Colloquium announcement

Faculty of Engineering Technology

Department Design, Production and Management
Master programme Sustainable Energy Technology

As part of his / her master assignment

Regt, C.J. de (Casper)

will hold a speech entitled:

Designing a Method for Analyzing Charging Behavior to Aid Grid Design

Date06-12-2023
Time14:00
Roomtbd

Summary

The rapid adoption of electric vehicles (EVs) in the Netherlands has presented significant challenges to the existing infrastructure, necessitating a comprehensive understanding of changing EV charging behavior to accommodate this growing demand. The cost and complexity of upgrading the grid infrastructure have posed substantial hurdles for Distribution System Operators (DSOs). This research explores the classification of EV charging behavior and its potential application in designing a grid capable of accommodating various EV user groups. Key characteristics or types of EV charging behavior are identified that have the most significant impact on the grid and provide flexibility to support network-aware charging or generate value for EV users. Therefore flexibility is determined by factors such as the amount of time charged and idle time, charged capacity, and session start time. Common types of classifications used in EV charging behavior analysis are analyzed, distinguishing between top-down and bottom-up approaches.
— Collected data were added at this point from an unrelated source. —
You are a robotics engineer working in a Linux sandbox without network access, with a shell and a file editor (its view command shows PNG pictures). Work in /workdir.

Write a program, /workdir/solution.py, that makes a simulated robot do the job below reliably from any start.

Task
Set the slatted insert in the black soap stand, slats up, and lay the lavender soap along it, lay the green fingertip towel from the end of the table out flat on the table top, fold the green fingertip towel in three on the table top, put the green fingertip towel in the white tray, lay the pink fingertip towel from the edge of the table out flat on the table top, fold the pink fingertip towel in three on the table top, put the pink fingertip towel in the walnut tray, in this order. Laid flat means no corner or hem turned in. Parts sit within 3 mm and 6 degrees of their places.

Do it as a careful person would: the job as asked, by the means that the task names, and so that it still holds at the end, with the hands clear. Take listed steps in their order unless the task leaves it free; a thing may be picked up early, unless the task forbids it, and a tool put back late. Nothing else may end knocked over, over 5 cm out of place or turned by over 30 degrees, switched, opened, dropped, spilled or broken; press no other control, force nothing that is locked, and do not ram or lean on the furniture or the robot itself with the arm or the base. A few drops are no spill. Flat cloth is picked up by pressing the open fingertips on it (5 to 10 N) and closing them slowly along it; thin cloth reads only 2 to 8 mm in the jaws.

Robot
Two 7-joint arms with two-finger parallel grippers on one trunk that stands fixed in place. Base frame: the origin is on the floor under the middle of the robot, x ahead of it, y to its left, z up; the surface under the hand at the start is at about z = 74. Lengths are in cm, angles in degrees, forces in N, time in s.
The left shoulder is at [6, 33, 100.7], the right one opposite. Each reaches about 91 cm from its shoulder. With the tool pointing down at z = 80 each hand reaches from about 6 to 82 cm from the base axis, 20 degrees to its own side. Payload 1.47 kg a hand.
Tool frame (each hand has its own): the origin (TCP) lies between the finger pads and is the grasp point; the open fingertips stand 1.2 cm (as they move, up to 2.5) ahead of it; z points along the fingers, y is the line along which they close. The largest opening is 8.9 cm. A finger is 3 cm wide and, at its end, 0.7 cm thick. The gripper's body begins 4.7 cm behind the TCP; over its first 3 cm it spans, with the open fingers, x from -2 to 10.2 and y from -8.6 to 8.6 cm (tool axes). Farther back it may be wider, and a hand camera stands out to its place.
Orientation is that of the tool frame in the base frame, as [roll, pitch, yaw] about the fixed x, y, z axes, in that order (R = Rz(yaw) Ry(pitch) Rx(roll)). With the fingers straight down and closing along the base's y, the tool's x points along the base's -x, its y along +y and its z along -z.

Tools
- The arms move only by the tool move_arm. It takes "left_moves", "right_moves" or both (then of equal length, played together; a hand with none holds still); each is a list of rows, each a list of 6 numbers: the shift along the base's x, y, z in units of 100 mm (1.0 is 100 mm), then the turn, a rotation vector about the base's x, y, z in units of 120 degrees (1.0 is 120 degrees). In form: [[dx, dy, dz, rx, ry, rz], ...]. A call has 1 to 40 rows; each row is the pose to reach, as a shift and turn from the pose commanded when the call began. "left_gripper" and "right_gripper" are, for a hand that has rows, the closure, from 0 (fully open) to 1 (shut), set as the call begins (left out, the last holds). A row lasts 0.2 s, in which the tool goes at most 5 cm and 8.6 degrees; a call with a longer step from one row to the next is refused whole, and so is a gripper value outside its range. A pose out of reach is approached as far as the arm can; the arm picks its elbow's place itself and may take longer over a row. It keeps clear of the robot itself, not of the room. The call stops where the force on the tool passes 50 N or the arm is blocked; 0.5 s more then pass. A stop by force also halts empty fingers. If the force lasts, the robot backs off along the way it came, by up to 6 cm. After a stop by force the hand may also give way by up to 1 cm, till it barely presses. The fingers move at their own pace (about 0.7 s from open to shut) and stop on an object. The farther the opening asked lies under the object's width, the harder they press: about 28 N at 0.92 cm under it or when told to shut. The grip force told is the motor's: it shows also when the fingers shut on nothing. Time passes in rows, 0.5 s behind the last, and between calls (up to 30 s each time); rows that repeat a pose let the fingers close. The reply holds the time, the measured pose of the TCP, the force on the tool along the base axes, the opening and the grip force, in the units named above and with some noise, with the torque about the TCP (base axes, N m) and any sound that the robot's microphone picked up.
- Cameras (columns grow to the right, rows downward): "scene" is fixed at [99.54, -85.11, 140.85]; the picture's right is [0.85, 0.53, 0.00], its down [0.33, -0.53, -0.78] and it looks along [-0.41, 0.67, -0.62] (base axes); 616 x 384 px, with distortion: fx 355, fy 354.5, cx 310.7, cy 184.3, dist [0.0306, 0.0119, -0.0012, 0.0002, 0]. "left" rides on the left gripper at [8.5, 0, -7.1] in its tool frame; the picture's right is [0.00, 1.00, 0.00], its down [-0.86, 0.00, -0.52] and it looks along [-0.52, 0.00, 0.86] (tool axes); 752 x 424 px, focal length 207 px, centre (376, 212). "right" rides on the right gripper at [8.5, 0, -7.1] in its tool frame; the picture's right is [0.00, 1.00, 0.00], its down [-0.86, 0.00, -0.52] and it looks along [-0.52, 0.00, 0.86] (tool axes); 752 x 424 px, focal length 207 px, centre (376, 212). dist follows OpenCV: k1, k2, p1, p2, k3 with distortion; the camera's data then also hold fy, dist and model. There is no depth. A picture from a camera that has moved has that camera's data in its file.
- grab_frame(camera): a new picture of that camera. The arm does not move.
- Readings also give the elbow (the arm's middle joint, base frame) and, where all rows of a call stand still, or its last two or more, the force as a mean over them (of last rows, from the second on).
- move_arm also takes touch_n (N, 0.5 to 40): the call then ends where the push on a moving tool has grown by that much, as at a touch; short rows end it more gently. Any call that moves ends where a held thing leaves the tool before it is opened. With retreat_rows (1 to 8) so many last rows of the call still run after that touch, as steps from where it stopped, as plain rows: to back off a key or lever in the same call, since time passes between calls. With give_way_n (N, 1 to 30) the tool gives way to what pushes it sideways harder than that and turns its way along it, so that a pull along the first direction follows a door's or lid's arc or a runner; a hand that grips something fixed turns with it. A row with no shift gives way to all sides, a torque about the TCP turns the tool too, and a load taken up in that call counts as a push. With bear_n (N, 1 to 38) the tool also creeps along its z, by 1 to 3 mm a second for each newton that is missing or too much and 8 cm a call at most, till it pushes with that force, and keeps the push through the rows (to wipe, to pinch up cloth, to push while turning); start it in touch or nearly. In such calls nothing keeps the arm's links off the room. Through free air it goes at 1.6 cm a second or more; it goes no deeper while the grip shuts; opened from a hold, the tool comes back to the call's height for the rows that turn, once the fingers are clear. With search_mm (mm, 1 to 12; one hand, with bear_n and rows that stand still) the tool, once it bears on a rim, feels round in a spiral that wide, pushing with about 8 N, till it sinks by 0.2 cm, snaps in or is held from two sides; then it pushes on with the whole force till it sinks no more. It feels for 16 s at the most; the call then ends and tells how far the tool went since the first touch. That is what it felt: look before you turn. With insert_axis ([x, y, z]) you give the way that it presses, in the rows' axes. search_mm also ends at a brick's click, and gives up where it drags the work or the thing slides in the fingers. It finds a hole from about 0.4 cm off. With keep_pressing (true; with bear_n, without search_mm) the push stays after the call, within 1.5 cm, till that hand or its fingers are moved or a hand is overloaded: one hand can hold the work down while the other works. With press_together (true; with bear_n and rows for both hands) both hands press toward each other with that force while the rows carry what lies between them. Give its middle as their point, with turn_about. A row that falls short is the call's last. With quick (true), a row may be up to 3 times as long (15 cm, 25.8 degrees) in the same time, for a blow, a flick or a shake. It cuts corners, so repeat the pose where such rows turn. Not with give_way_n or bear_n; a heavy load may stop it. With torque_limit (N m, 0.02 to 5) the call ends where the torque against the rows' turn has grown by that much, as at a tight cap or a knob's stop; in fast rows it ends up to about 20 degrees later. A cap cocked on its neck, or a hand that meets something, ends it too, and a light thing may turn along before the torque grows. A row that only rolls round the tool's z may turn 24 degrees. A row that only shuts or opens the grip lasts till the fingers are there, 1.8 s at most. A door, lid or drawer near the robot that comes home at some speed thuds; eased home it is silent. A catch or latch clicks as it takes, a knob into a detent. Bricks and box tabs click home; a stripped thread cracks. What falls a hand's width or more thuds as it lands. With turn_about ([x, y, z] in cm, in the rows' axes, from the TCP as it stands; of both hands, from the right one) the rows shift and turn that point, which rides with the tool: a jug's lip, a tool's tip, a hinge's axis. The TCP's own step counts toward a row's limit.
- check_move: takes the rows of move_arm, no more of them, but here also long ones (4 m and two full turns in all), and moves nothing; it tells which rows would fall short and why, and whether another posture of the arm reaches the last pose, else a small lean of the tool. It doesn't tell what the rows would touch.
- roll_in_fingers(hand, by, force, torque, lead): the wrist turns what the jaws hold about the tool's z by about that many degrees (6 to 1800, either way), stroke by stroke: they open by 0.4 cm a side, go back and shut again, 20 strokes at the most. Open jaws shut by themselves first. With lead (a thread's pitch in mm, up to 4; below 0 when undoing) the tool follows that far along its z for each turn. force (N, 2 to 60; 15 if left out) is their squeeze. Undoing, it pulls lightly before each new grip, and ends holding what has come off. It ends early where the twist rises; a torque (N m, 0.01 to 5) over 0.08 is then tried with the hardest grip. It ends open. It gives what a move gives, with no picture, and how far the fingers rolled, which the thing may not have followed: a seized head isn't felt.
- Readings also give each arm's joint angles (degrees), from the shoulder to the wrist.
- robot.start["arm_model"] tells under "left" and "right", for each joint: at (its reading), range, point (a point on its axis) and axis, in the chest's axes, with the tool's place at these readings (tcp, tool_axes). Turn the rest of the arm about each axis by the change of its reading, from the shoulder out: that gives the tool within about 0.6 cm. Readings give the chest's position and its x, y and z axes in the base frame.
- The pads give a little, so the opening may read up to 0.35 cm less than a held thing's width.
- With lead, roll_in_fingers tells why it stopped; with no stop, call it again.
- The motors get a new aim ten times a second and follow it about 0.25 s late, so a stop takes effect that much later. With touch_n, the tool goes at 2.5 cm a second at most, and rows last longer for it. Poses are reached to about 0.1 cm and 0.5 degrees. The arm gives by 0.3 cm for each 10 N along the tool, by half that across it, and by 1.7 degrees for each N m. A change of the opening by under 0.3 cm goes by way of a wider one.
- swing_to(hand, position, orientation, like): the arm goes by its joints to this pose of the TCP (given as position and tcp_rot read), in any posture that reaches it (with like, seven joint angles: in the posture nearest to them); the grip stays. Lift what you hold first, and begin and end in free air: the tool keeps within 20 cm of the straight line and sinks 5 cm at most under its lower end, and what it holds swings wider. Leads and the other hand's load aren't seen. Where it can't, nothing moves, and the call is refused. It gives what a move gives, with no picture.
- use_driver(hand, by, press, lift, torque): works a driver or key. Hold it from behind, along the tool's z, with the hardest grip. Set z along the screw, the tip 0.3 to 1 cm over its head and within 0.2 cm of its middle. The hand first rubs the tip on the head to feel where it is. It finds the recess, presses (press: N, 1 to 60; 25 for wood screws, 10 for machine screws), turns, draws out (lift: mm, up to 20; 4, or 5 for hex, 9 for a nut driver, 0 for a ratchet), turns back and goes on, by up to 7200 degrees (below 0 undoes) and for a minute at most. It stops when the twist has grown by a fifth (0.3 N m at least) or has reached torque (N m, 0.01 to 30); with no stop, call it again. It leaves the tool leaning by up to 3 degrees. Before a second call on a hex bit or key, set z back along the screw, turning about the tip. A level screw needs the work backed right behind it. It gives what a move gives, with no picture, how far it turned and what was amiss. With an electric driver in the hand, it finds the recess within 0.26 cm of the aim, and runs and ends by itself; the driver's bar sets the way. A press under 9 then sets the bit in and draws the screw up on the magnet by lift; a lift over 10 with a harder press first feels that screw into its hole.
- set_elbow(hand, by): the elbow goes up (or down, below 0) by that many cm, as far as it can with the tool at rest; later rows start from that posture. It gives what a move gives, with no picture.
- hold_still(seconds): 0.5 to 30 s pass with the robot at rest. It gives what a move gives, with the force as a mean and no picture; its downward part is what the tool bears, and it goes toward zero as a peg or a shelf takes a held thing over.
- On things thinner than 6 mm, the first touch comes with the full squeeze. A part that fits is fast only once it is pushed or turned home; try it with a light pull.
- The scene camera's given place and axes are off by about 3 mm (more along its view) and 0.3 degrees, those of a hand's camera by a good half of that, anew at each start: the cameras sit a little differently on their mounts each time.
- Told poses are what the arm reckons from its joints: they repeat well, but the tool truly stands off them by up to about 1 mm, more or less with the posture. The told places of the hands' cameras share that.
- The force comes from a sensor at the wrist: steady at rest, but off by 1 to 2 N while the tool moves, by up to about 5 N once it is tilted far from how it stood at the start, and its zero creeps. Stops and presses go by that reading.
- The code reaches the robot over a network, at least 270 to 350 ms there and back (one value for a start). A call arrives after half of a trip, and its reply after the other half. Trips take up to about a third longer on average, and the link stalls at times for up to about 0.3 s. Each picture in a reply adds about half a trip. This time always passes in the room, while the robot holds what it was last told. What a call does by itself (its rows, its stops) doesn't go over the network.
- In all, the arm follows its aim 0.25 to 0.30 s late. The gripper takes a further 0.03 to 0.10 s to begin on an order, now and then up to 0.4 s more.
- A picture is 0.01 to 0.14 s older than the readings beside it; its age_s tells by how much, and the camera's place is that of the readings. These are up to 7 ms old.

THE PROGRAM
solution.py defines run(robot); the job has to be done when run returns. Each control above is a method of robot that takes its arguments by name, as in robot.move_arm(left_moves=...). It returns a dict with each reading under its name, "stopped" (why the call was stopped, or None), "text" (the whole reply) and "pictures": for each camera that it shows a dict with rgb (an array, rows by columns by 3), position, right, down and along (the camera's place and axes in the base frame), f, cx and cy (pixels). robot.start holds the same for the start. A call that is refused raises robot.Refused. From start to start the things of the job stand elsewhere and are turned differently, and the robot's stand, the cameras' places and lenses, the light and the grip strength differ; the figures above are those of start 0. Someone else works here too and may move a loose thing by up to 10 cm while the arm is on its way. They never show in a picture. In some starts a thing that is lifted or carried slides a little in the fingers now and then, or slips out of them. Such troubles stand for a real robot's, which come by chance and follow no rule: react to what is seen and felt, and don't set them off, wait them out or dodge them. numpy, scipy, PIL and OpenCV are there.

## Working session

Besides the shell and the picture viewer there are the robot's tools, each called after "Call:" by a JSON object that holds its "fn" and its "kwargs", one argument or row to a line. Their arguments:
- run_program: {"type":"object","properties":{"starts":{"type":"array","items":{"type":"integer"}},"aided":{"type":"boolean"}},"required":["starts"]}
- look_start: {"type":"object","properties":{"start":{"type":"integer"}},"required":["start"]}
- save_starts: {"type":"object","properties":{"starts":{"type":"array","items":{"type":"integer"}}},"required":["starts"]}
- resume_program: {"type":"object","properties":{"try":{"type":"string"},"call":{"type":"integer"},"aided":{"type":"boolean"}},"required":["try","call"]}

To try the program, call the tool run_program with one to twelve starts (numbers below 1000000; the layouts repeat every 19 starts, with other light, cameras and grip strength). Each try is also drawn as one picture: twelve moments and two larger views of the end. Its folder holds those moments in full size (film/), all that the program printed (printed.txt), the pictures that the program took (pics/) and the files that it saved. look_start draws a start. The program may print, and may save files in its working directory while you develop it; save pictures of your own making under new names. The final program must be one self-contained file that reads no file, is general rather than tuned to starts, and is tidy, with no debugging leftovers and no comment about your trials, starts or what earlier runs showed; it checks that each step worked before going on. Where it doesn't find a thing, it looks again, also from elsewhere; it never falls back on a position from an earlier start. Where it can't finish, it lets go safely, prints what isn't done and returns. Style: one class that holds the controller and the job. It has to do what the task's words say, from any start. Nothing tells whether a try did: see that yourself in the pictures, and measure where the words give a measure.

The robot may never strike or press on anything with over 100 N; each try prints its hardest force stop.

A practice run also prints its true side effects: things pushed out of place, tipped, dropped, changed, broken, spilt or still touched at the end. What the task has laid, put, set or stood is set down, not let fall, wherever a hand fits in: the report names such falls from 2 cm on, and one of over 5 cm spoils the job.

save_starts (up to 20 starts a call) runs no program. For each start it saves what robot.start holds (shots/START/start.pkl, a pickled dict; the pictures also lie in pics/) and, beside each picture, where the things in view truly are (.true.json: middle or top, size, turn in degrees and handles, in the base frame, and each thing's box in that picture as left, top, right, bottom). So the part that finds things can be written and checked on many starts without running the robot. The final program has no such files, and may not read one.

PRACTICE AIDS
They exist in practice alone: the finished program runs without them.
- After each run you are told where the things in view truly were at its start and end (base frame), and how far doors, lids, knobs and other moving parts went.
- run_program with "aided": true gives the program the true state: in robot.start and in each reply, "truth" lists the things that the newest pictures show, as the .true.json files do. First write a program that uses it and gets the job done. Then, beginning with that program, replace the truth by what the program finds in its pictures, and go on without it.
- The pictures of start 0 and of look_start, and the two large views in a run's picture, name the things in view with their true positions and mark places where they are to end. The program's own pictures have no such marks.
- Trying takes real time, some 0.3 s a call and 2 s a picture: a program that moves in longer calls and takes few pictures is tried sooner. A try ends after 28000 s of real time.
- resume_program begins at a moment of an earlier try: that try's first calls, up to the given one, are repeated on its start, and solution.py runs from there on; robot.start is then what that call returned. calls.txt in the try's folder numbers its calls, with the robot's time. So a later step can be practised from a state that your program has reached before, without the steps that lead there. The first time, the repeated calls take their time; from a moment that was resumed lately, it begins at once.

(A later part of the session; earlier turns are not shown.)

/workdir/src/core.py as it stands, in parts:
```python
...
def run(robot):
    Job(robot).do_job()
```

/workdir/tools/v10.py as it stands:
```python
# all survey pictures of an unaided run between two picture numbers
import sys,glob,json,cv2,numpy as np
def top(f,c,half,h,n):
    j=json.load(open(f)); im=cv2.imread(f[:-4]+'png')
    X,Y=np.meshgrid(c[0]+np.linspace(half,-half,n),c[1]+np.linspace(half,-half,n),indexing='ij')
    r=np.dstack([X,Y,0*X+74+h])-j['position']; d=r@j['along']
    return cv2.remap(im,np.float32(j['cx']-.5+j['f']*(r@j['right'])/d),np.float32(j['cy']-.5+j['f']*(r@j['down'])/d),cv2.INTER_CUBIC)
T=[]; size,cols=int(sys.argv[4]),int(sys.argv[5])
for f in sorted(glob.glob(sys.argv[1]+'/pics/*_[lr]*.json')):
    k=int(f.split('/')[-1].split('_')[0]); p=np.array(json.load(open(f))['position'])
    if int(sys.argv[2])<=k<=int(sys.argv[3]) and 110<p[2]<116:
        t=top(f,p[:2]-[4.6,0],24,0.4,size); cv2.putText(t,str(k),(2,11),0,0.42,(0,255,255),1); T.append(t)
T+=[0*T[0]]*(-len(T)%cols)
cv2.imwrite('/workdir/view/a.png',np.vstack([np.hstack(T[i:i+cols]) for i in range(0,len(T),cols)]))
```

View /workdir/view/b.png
While common top-down approaches rely on demographics and travel data, this research shows that historical charging data does not readily link to demographic characteristics, and thus a bottom-up approach, focusing on patterns in charging behavior, is more practical. The study explores how classifications can help relevant parties better understand and address challenges and opportunities in EV charging infrastructure. Identifying flexibility in charging behavior is crucial for grid design, especially in the context of grid congestion and costly upgrades. Smart charging solutions can be implemented when charging flexibility is high. The main research question of the thesis focuses on utilizing the classification of changing EV charging behavior to provide guidance to policymakers, DSOs, and other relevant parties in grid design. By classifying EV users based on flexibility, DSOs can identify critical moments when smart-charging solutions may fall short in mitigating grid congestion. Addressing the conflicting interests of Charging Point Operators (CPOs) and DSOs is essential to align network-aware charging with CPO interests. To distribute the value of flexibility fairly among EV users and CPOs, there needs to be a shared understanding of the significance of network-aware charging. It is recommended that ElaadNL adopt classification models based on flexibility and monitor trends in the relationship between urbanity and charging flexibility.